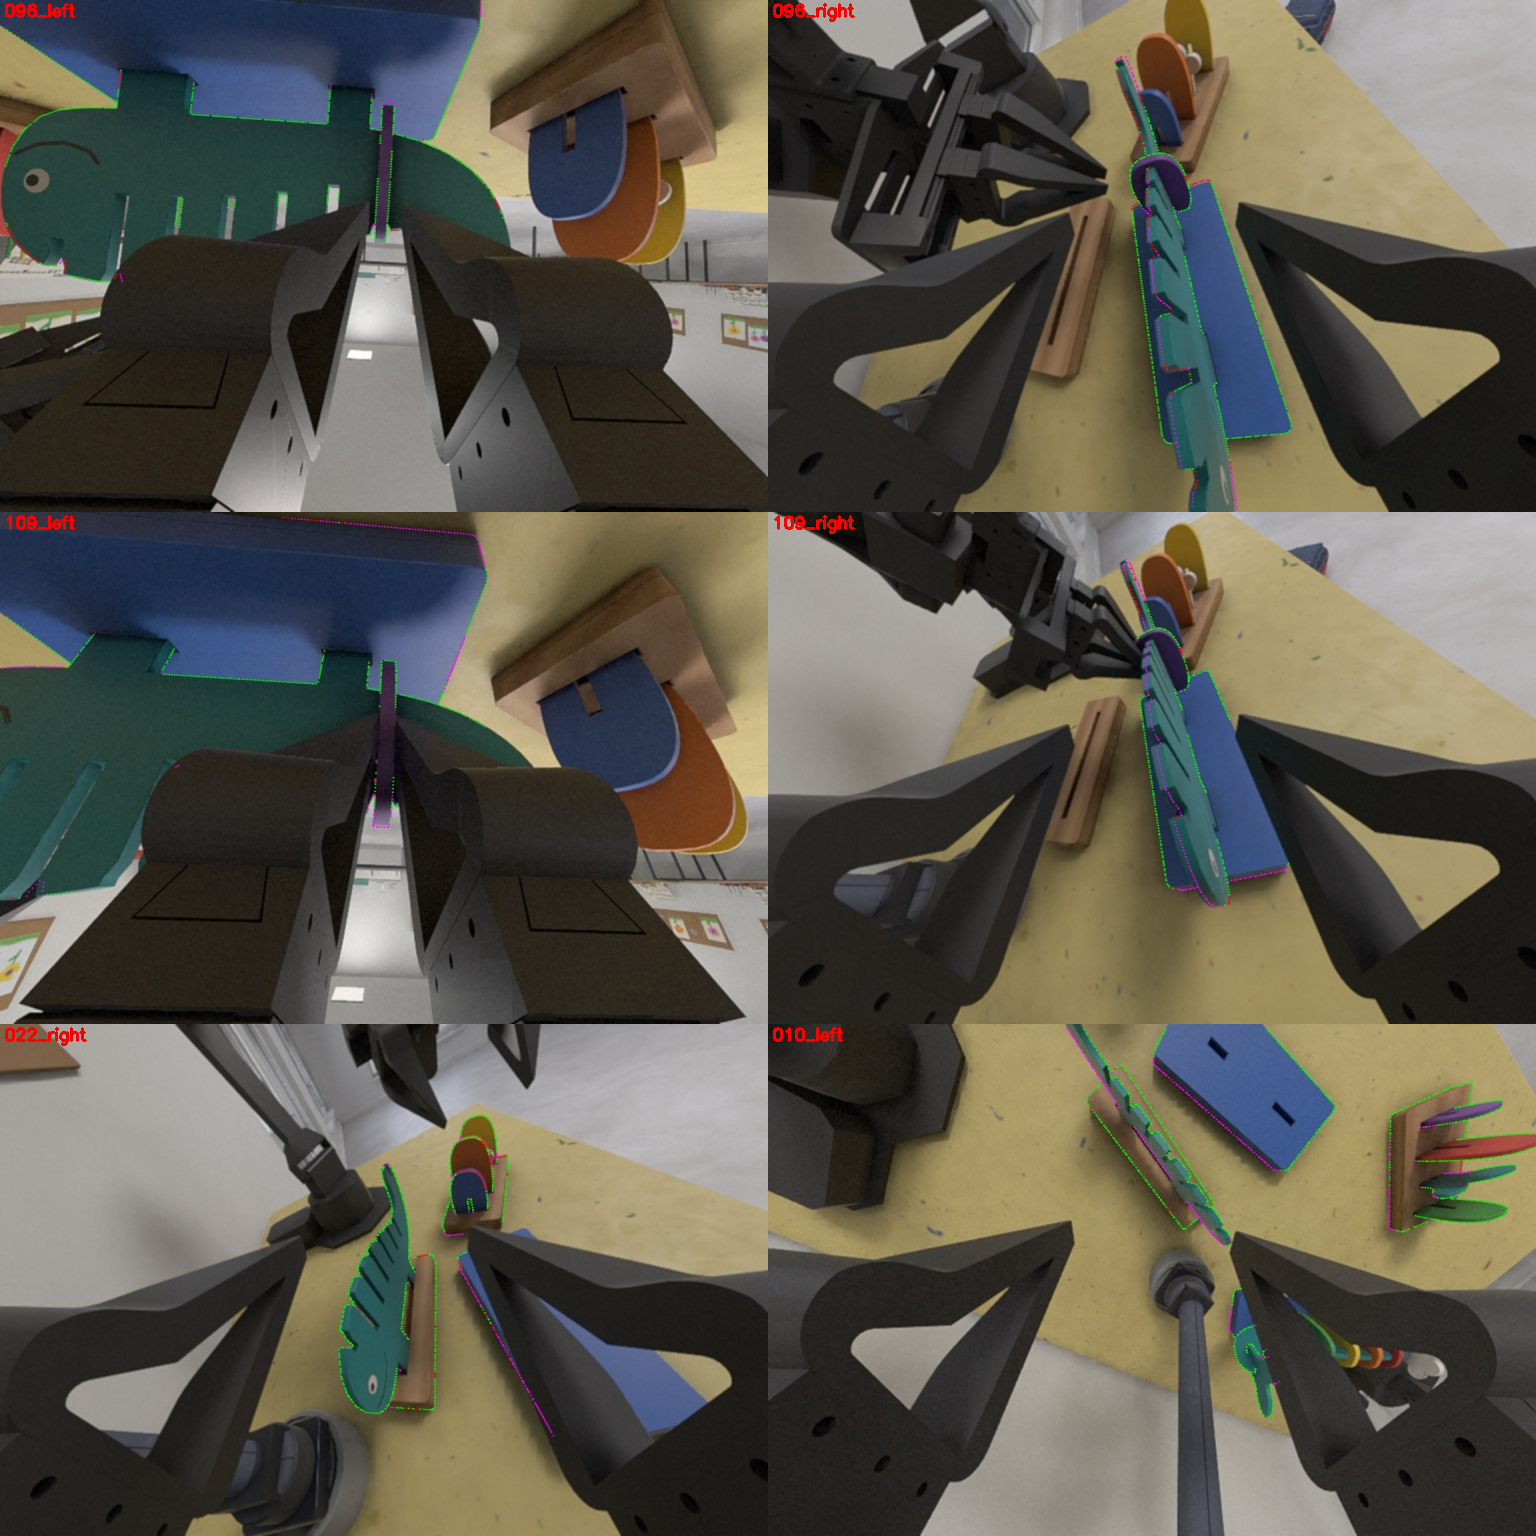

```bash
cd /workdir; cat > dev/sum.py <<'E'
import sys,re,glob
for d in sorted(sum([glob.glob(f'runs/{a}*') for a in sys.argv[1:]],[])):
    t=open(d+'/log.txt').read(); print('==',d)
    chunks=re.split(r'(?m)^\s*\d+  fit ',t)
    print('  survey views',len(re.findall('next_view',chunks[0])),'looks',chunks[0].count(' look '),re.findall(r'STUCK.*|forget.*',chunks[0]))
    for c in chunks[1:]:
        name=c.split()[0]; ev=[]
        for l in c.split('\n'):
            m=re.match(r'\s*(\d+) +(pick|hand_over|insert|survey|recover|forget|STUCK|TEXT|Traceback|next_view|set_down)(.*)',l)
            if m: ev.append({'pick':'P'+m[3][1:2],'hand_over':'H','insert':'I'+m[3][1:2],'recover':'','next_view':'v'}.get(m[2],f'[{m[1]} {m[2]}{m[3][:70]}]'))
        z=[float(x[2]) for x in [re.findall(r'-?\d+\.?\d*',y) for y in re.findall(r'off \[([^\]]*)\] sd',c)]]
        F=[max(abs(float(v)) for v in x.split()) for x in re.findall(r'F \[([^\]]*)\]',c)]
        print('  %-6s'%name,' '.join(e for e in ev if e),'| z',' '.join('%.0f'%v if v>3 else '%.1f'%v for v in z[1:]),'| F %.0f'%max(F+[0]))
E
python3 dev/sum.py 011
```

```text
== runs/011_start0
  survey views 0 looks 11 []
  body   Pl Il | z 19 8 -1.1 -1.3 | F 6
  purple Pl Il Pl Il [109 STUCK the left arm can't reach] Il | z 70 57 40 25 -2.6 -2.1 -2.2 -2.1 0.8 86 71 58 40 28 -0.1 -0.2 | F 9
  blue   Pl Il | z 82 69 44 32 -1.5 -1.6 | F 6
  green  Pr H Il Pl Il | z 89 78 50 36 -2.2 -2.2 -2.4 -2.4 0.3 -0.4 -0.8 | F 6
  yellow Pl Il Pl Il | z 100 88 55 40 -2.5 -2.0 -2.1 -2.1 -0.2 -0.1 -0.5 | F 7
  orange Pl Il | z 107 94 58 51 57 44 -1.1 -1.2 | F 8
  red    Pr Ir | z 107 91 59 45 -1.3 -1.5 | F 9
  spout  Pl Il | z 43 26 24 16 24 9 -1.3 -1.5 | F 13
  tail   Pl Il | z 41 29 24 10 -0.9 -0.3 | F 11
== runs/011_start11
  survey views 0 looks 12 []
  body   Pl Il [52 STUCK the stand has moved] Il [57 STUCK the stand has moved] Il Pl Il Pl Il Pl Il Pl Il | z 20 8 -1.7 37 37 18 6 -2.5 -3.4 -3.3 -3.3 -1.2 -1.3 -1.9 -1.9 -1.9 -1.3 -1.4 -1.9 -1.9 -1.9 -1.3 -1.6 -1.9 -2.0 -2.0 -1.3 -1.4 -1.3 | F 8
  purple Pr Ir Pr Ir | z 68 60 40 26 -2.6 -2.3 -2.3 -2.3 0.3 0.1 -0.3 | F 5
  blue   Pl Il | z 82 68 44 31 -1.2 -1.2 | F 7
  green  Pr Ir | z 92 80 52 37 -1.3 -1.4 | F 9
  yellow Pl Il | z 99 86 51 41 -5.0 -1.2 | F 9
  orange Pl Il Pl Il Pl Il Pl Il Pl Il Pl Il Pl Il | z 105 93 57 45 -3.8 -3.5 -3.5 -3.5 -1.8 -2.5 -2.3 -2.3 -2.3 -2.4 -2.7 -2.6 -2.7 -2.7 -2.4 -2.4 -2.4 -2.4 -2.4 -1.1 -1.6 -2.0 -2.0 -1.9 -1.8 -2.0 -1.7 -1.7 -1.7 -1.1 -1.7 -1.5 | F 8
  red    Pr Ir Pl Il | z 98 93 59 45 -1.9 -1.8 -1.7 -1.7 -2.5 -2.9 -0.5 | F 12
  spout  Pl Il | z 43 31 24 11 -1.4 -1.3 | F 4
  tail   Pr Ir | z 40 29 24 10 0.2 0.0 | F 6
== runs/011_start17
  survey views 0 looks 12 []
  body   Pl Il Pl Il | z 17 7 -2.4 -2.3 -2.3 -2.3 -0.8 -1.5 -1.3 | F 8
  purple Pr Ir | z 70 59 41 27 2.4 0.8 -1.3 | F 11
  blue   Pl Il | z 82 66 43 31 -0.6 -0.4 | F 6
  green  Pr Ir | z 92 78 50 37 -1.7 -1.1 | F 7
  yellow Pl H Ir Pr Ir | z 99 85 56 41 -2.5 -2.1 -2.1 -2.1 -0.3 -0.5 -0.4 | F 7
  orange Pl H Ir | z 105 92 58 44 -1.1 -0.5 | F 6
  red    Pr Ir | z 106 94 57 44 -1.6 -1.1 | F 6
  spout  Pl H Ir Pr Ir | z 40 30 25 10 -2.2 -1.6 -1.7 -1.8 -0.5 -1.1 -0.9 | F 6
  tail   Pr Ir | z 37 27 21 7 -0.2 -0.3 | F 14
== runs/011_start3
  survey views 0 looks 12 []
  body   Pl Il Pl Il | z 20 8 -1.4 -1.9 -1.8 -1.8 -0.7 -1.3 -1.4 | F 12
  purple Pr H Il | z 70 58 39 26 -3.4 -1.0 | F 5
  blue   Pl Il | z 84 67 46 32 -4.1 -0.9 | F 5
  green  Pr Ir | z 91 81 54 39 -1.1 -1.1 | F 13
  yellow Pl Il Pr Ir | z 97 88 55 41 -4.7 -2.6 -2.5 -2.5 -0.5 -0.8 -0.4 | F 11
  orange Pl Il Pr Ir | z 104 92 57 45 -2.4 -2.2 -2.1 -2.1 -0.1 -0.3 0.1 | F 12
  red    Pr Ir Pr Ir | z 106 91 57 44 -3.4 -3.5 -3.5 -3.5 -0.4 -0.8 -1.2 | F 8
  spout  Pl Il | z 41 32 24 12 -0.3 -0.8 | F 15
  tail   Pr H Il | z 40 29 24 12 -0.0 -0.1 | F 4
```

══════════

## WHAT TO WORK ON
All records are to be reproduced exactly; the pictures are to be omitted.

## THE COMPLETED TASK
```bash
cd /workdir; cat > dev/sum.py <<'E'
import sys,re,glob
for d in sorted(sum([glob.glob(f'runs/{a}*') for a in sys.argv[1:]],[])):
    t=open(d+'/log.txt').read(); print('==',d)
    chunks=re.split(r'(?m)^\s*\d+  fit ',t)
    print('  survey views',len(re.findall('next_view',chunks[0])),'looks',chunks[0].count(' look '),re.findall(r'STUCK.*|forget.*',chunks[0]))
    for c in chunks[1:]:
        name=c.split()[0]; ev=[]
        for l in c.split('\n'):
            m=re.match(r'\s*(\d+) +(pick|hand_over|insert|survey|recover|forget|STUCK|TEXT|Traceback|next_view|set_down)(.*)',l)
            if m: ev.append({'pick':'P'+m[3][1:2],'hand_over':'H','insert':'I'+m[3][1:2],'recover':'','next_view':'v'}.get(m[2],f'[{m[1]} {m[2]}{m[3][:70]}]'))
        z=[float(x[2]) for x in [re.findall(r'-?\d+\.?\d*',y) for y in re.findall(r'off \[([^\]]*)\] sd',c)]]
        F=[max(abs(float(v)) for v in x.split()) for x in re.findall(r'F \[([^\]]*)\]',c)]
        print('  %-6s'%name,' '.join(e for e in ev if e),'| z',' '.join('%.0f'%v if v>3 else '%.1f'%v for v in z[1:]),'| F %.0f'%max(F+[0]))
E
python3 dev/sum.py 011
```

```text
== runs/011_start0
  survey views 0 looks 11 []
  body   Pl Il | z 19 8 -1.1 -1.3 | F 6
  purple Pl Il Pl Il [109 STUCK the left arm can't reach] Il | z 70 57 40 25 -2.6 -2.1 -2.2 -2.1 0.8 86 71 58 40 28 -0.1 -0.2 | F 9
  blue   Pl Il | z 82 69 44 32 -1.5 -1.6 | F 6
  green  Pr H Il Pl Il | z 89 78 50 36 -2.2 -2.2 -2.4 -2.4 0.3 -0.4 -0.8 | F 6
  yellow Pl Il Pl Il | z 100 88 55 40 -2.5 -2.0 -2.1 -2.1 -0.2 -0.1 -0.5 | F 7
  orange Pl Il | z 107 94 58 51 57 44 -1.1 -1.2 | F 8
  red    Pr Ir | z 107 91 59 45 -1.3 -1.5 | F 9
  spout  Pl Il | z 43 26 24 16 24 9 -1.3 -1.5 | F 13
  tail   Pl Il | z 41 29 24 10 -0.9 -0.3 | F 11
== runs/011_start11
  survey views 0 looks 12 []
  body   Pl Il [52 STUCK the stand has moved] Il [57 STUCK the stand has moved] Il Pl Il Pl Il Pl Il Pl Il | z 20 8 -1.7 37 37 18 6 -2.5 -3.4 -3.3 -3.3 -1.2 -1.3 -1.9 -1.9 -1.9 -1.3 -1.4 -1.9 -1.9 -1.9 -1.3 -1.6 -1.9 -2.0 -2.0 -1.3 -1.4 -1.3 | F 8
  purple Pr Ir Pr Ir | z 68 60 40 26 -2.6 -2.3 -2.3 -2.3 0.3 0.1 -0.3 | F 5
  blue   Pl Il | z 82 68 44 31 -1.2 -1.2 | F 7
  green  Pr Ir | z 92 80 52 37 -1.3 -1.4 | F 9
  yellow Pl Il | z 99 86 51 41 -5.0 -1.2 | F 9
  orange Pl Il Pl Il Pl Il Pl Il Pl Il Pl Il Pl Il | z 105 93 57 45 -3.8 -3.5 -3.5 -3.5 -1.8 -2.5 -2.3 -2.3 -2.3 -2.4 -2.7 -2.6 -2.7 -2.7 -2.4 -2.4 -2.4 -2.4 -2.4 -1.1 -1.6 -2.0 -2.0 -1.9 -1.8 -2.0 -1.7 -1.7 -1.7 -1.1 -1.7 -1.5 | F 8
  red    Pr Ir Pl Il | z 98 93 59 45 -1.9 -1.8 -1.7 -1.7 -2.5 -2.9 -0.5 | F 12
  spout  Pl Il | z 43 31 24 11 -1.4 -1.3 | F 4
  tail   Pr Ir | z 40 29 24 10 0.2 0.0 | F 6
== runs/011_start17
  survey views 0 looks 12 []
  body   Pl Il Pl Il | z 17 7 -2.4 -2.3 -2.3 -2.3 -0.8 -1.5 -1.3 | F 8
  purple Pr Ir | z 70 59 41 27 2.4 0.8 -1.3 | F 11
  blue   Pl Il | z 82 66 43 31 -0.6 -0.4 | F 6
  green  Pr Ir | z 92 78 50 37 -1.7 -1.1 | F 7
  yellow Pl H Ir Pr Ir | z 99 85 56 41 -2.5 -2.1 -2.1 -2.1 -0.3 -0.5 -0.4 | F 7
  orange Pl H Ir | z 105 92 58 44 -1.1 -0.5 | F 6
  red    Pr Ir | z 106 94 57 44 -1.6 -1.1 | F 6
  spout  Pl H Ir Pr Ir | z 40 30 25 10 -2.2 -1.6 -1.7 -1.8 -0.5 -1.1 -0.9 | F 6
  tail   Pr Ir | z 37 27 21 7 -0.2 -0.3 | F 14
== runs/011_start3
  survey views 0 looks 12 []
  body   Pl Il Pl Il | z 20 8 -1.4 -1.9 -1.8 -1.8 -0.7 -1.3 -1.4 | F 12
  purple Pr H Il | z 70 58 39 26 -3.4 -1.0 | F 5
  blue   Pl Il | z 84 67 46 32 -4.1 -0.9 | F 5
  green  Pr Ir | z 91 81 54 39 -1.1 -1.1 | F 13
  yellow Pl Il Pr Ir | z 97 88 55 41 -4.7 -2.6 -2.5 -2.5 -0.5 -0.8 -0.4 | F 11
  orange Pl Il Pr Ir | z 104 92 57 45 -2.4 -2.2 -2.1 -2.1 -0.1 -0.3 0.1 | F 12
  red    Pr Ir Pr Ir | z 106 91 57 44 -3.4 -3.5 -3.5 -3.5 -0.4 -0.8 -1.2 | F 8
  spout  Pl Il | z 41 32 24 12 -0.3 -0.8 | F 15
  tail   Pr H Il | z 40 29 24 12 -0.0 -0.1 | F 4
```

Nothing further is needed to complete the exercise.